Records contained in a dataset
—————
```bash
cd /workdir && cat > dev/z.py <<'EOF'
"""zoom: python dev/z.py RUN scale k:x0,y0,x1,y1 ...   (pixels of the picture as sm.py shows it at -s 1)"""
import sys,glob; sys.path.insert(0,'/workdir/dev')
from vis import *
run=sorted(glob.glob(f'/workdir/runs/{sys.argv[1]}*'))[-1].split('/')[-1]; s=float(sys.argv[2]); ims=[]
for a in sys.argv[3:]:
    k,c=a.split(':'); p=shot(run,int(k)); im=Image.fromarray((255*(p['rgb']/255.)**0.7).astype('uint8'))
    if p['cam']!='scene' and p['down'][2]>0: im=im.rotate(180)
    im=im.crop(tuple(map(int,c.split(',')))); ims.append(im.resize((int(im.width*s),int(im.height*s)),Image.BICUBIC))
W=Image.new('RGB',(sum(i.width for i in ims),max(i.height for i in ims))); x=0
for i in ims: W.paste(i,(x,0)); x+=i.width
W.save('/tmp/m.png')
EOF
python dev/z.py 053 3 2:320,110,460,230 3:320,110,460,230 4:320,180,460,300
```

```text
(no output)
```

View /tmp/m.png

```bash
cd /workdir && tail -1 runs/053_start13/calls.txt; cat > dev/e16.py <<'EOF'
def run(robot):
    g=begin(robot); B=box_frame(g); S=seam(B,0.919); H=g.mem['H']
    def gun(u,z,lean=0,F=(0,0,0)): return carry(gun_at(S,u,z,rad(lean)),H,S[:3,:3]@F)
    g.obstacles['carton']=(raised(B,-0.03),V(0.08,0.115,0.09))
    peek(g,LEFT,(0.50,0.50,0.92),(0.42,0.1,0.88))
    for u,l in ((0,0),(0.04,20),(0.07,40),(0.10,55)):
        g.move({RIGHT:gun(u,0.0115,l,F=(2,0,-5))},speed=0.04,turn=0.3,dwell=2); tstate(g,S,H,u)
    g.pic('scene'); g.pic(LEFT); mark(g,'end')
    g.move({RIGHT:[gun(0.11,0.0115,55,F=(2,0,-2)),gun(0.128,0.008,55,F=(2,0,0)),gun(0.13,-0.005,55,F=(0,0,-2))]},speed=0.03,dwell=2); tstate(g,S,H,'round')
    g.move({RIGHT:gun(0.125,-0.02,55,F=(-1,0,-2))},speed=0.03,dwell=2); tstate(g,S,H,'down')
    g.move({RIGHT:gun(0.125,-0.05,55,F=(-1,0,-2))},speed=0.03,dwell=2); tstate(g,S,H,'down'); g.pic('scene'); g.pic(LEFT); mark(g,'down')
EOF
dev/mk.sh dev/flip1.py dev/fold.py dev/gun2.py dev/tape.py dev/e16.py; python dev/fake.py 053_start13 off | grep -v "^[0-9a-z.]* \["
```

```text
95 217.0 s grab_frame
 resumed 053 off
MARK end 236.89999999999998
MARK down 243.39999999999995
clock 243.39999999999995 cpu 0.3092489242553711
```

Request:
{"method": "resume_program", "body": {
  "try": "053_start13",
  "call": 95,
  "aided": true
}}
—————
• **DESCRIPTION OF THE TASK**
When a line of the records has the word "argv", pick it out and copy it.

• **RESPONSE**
run=sorted(glob.glob(f'/workdir/runs/{sys.argv[1]}*'))[-1].split('/')[-1]; s=float(sys.argv[2]); ims=[]
for a in sys.argv[3:]:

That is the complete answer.